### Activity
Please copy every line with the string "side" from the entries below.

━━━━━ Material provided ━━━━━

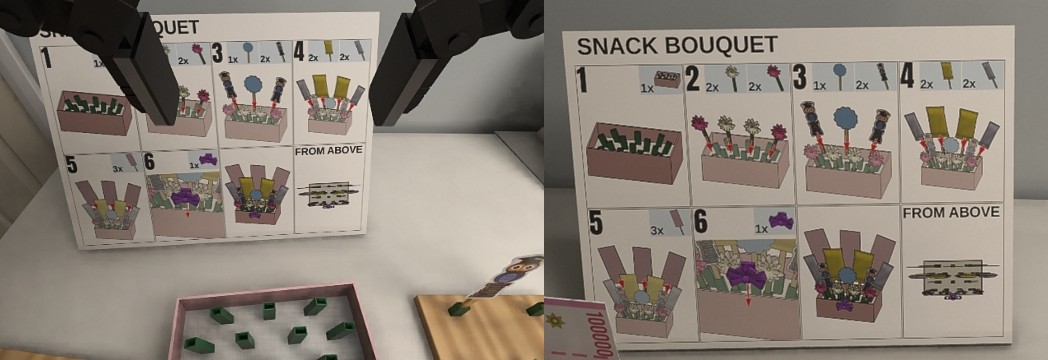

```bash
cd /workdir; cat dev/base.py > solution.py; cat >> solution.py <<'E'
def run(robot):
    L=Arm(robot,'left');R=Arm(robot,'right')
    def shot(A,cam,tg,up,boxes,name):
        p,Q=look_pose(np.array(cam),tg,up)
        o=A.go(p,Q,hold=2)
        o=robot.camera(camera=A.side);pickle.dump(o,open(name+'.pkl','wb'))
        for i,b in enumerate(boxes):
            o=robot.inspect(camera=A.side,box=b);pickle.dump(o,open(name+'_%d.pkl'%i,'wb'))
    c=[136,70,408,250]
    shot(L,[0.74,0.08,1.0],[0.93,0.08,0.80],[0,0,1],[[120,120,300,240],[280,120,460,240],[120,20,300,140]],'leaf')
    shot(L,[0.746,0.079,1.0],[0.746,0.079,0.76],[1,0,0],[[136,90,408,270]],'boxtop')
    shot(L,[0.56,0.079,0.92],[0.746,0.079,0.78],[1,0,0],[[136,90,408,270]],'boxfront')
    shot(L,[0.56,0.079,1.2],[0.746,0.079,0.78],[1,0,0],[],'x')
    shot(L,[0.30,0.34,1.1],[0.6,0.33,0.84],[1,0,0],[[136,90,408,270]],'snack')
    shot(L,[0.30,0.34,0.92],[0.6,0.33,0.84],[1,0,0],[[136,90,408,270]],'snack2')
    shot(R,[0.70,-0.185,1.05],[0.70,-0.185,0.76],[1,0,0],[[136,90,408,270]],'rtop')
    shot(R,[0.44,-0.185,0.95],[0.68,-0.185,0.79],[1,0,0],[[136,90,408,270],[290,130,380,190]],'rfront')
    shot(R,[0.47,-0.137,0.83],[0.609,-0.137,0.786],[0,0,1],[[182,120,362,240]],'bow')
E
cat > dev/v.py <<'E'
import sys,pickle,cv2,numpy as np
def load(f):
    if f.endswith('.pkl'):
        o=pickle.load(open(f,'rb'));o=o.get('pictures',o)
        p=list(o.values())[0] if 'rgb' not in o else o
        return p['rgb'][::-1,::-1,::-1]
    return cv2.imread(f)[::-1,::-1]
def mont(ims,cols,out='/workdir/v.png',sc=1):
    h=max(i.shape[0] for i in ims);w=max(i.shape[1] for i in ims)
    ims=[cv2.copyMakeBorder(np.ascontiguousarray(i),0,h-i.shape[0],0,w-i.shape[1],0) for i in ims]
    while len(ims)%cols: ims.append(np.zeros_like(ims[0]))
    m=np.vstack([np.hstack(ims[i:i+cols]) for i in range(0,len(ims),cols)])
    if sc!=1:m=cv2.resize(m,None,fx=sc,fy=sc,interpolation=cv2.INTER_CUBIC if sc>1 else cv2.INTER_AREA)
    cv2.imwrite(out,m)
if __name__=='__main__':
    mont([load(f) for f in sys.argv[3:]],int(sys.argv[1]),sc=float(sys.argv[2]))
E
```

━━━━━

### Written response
        o=robot.camera(camera=A.side);pickle.dump(o,open(name+'.pkl','wb'))
            o=robot.inspect(camera=A.side,box=b);pickle.dump(o,open(name+'_%d.pkl'%i,'wb'))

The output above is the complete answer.